The human body contains a significant volume of fluid. The typical 70 kilogram male has 42 litres of fluid, comprising 60 per cent of his body weight. The typical adult female body has slightly less - around 55 per cent - because females have a higher proportion of body fat (Brandis 2019).
Two-thirds of total body fluid is intracellular. The remainder is mostly extracellular (blood, plasma, interstitial fluid), with a small amount of transcellular fluid (cerebrospinal, synovial, peritoneal, and pleural) (Tobias & Mohiuddin 2020; Brandis 2019).
Absolute hypovolaemia is the term used to describe the loss of volume of fluid from the body (e.g. during haemorrhage). Relative hypovolaemia is the term used when there is shifting or inappropriate redistribution of body fluids within the body (e.g. major burn trauma). When there is significant acute volume loss or redistribution of body fluid, the patient is at risk of hypovolaemic shock (Modric 2018).
Volume of fluid loss
Percentage of total volume*
Mild hypovolaemia
750ml
15%
Moderate hypovolaemia
750 – 1500ml
15 – 30%
Severe hypovolaemia
>2L
>40%
Note: The above values are based on a 70 kg adult.
(Clinical Quality and Patient Safety Unit QAS 2020)

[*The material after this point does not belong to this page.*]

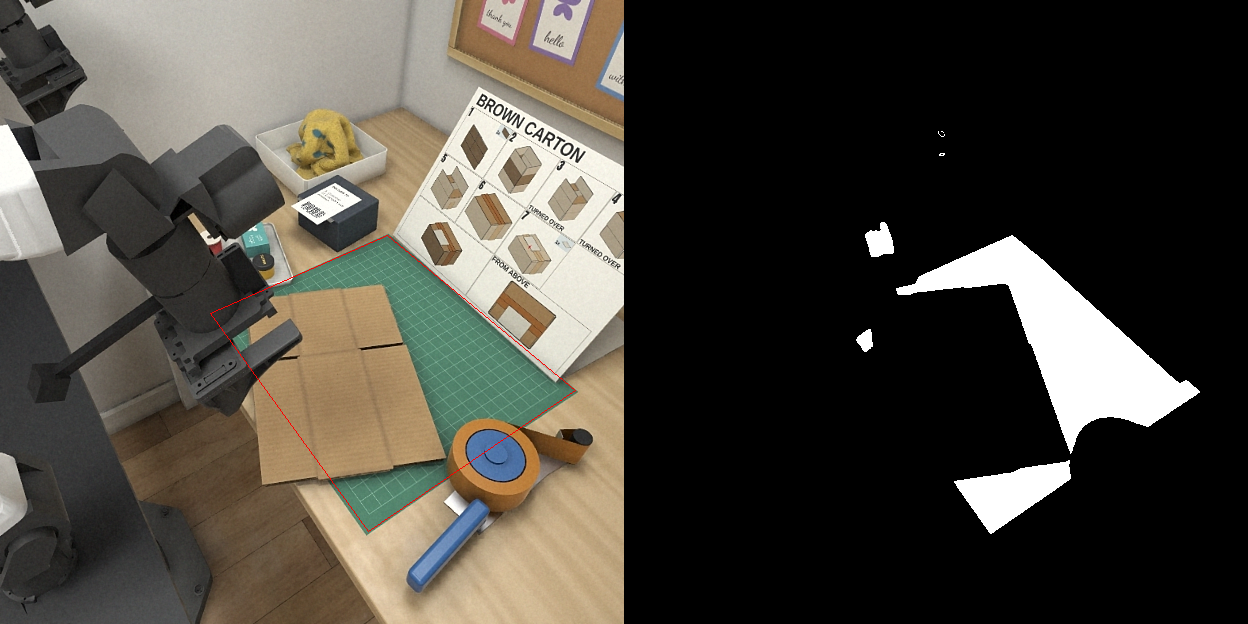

A fluctuation in fluid volume of 5 to 10 per cent can have a serious adverse effect on the patient (Shepherd, 2011). As the hypovolaemic patient deteriorates, they will become tachycardic, hypotensive, oliguric and peripherally hypoperfused, constituting a medical emergency. Acute loss of consciousness occurs once volume loss becomes severe. Once haemodynamic compensatory mechanisms are overwhelmed, cardiac arrest may be imminent.
What Do I Do If My Patient Is Hypovolaemic?
Symptoms of hypovolaemia do not always present until a significant volume change has occurred (see table), however, patients can become dehydrated with a negative fluid balance of as little as one per cent (Shepherd, 2011). Nurses should be aware of the early signs of dehydration, which include:
Headache;
Fatigue;
Sunken eyes;
Dry, less elastic skin;
Impaired cognition; and
Reduced physical performance.
(Shepherd 2011)
If you suspect hypovolaemia, any source of volume loss should be identified and managed if possible. For example, apply direct pressure to bleeding wounds. Observe for any obvious fluid loss (e.g. vomiting, diarrhoea); review urine output; and review output from wound drains, nasogastric tube and other sources. Surgical intervention may be indicated. For example, an urgent laparotomy if internal bleeding is suspected, external fixation of open fractures or surgical closure of wounds.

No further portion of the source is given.